Marriage is about Criteria, But loving someone is another level
menikah itu tentang kriteria, dan itu memang benar. disamping kita ini hidup dengan standar standar, ya gimana ngga’ kriteria ya bok kita mau pindah kostan aja pake kriteria ini itu dan harus menghitung keyakinan! it's very very weird when you don’t do that for the lifetime big deal! 

you want someone handsome, smart, pengusaha juga etc, etc, etc. what wrong about that? itu semua hanyalah sebuah paragraf panjang diferensial dari ajaran Rasul bahwa menikah memang sudah seharusnya sekufu. variabel variabel tersebut memang harus ada, walau tidak harus semuanya menjejak nilai maksimum dalam skalanya, tapi jelas harus ada. 

kalo kata anak 90-an, menikah itu cari yang sevisi, biar bisa diajak ngobrol dan diskusi bukan cuma berlarian kesana kemari dan tertawa. ya kalo ngga’ bisa diajak ngobrol gimana?. haruskah ku lari ke hutan dan belok ke pantai? 

everyone deserve to have someone as smart her/him, someone handsome/beautiful as her/him. someone wise, a gentleman. to get what you want, you have to deserve what you want. The world is not yet a crazy enough place to reward a whole bunch of undeserving people. (Charlie Munger) film disney princess itu selalu laku dari taun ke taun ya salah satu alasannya adalah inti dari cerita percintaan pangeran dan sang putri, they get married with someone they deserve. kagak bakal Princess Belle segitu exited-nya sama Adam (Beast) kalo dia enggak suka baca. dan tentu saja, kalo si Adam enggak pinter!

apa yang salah dari seorang wanita yang ngga’ mau diajak susah setelah sekian tinggi disekolahkan orang tuanya dan tetap bangkit setelah dibantai di sidang proposal? atau mengeliminasi pilihan cowok yang cuma mau didampingi berjuang dari bawah sampai menjejak titik mapan padahal tidak ada yang mendampingi si mbak saat sengsara selain orang tua, saudara dan sahabatnya sahabatnya? 

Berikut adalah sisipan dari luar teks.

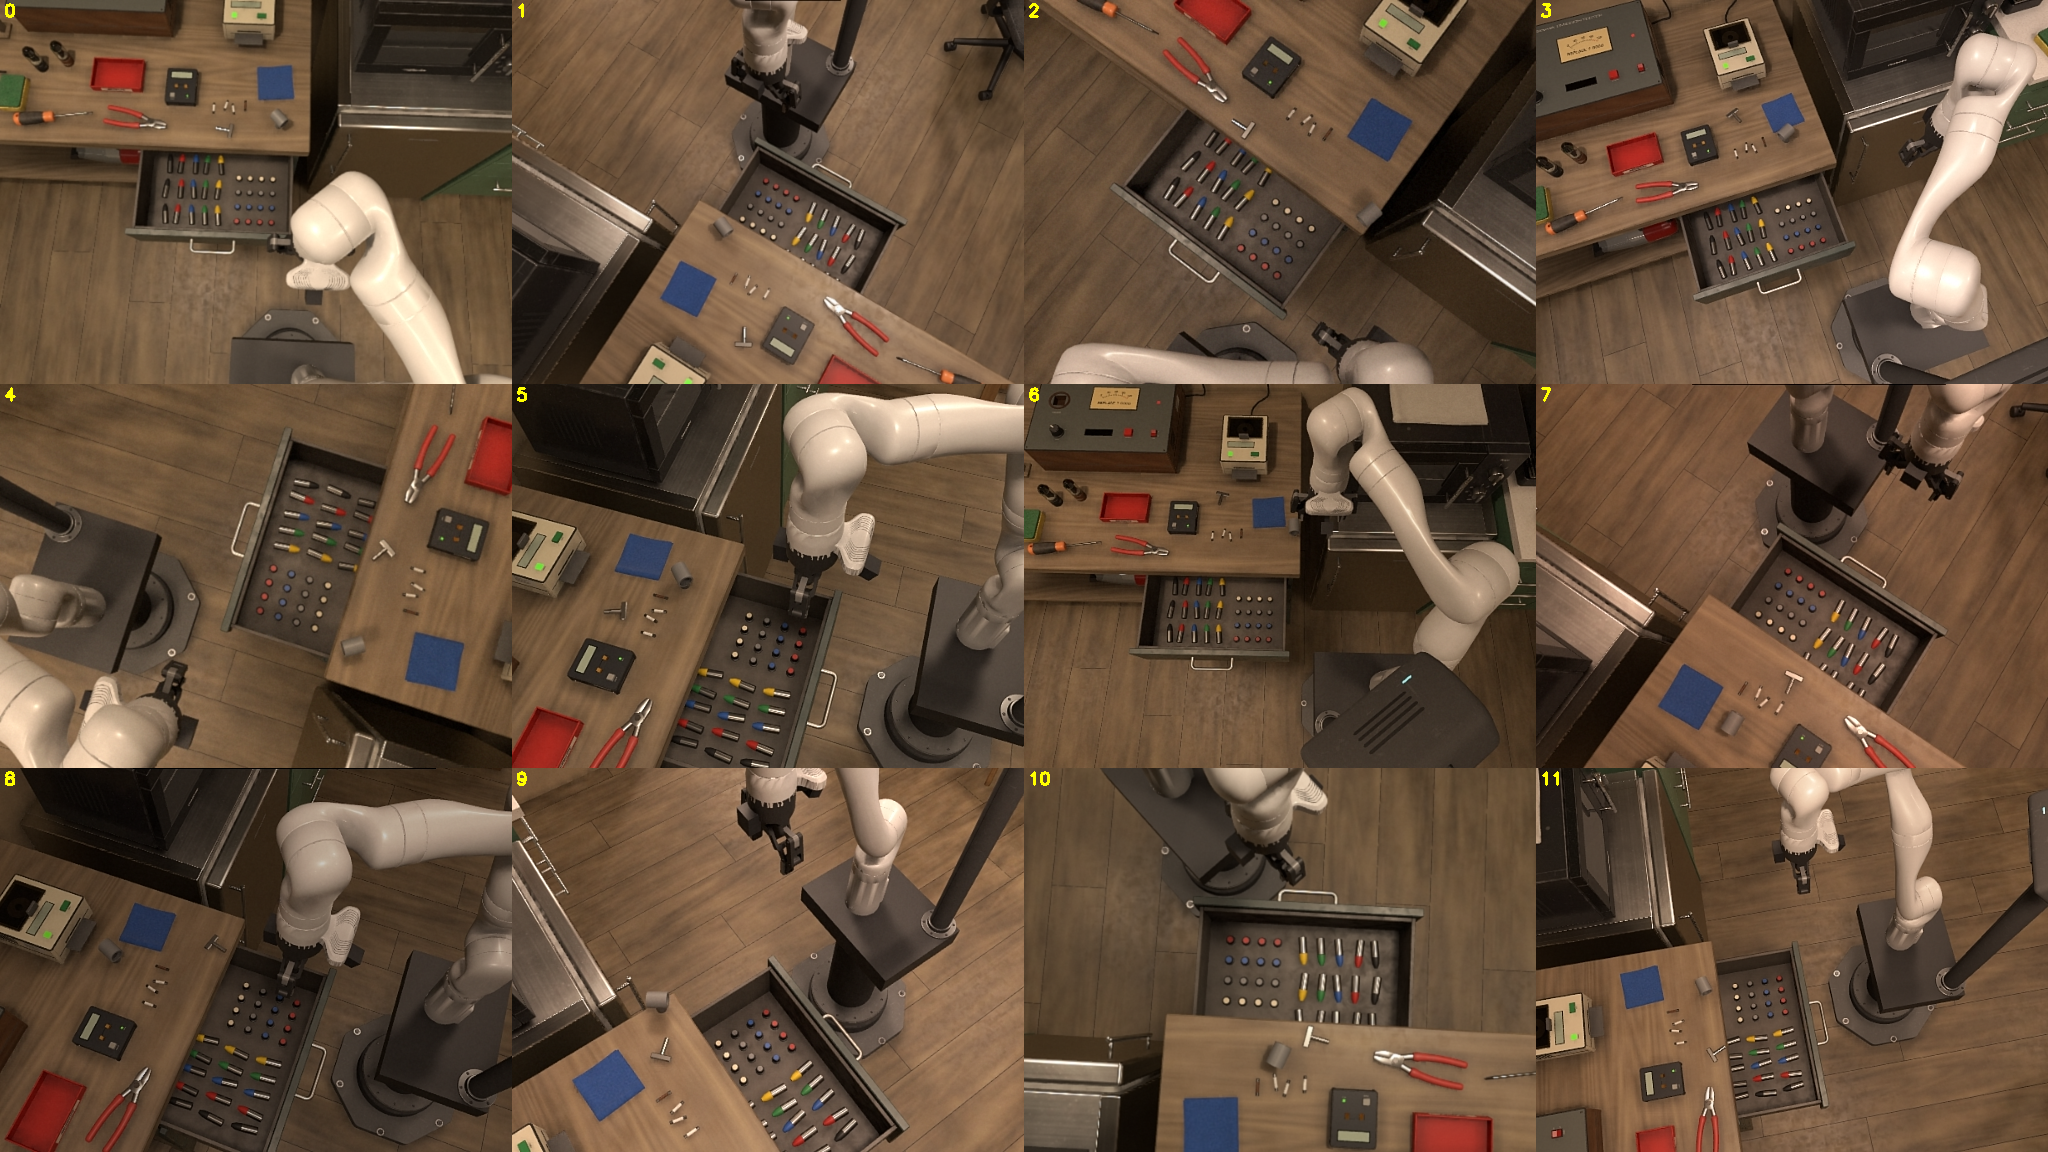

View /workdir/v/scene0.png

tidak ada yang salah tentang itu. yang salah adalah cowok cowok yang terlalu partriarkis. 

but, after all of this we have to always remember that loving someone is another level. hati yang kembali memiliki dinamika dengan segala perasaan perasaannya. perasaan bersemangat dan exited saat memperhatikan seseorang dalam diam, perasaan mengagumi yang tak sudah sudah dan sensasi jantung berdebar debar dan butterfly on stomach. perasaan sebel dan panas karena sedang terserang jealous attack dan hati yang menghangat saat menbaca pesan singkat. intinya, selogis apapun kita, kita ngga’ boleh munafik. believe or not, perasaan kek begitu itu mahal.

kita hidup dengan hati dan kepala. untuk itu kita butuh rasa dan kriteria. kita boleh eneg sampe kaya apaan sama orang orang yang sok pintar, tetapi kita juga ngga’ boleh membohongi hati ketika terkesan dengan pribadi berkelas.

terlepas dari segalanya, lembutkan hati untuk mencintai sekali lagi.  

jadi, kapan nikah?.
saya menikah kalo saya sudah ketemu jodoh saya. dan saya menikah kalau sudah waktunya. intinya, saya menikah kalo sudah takdir. as simple as that!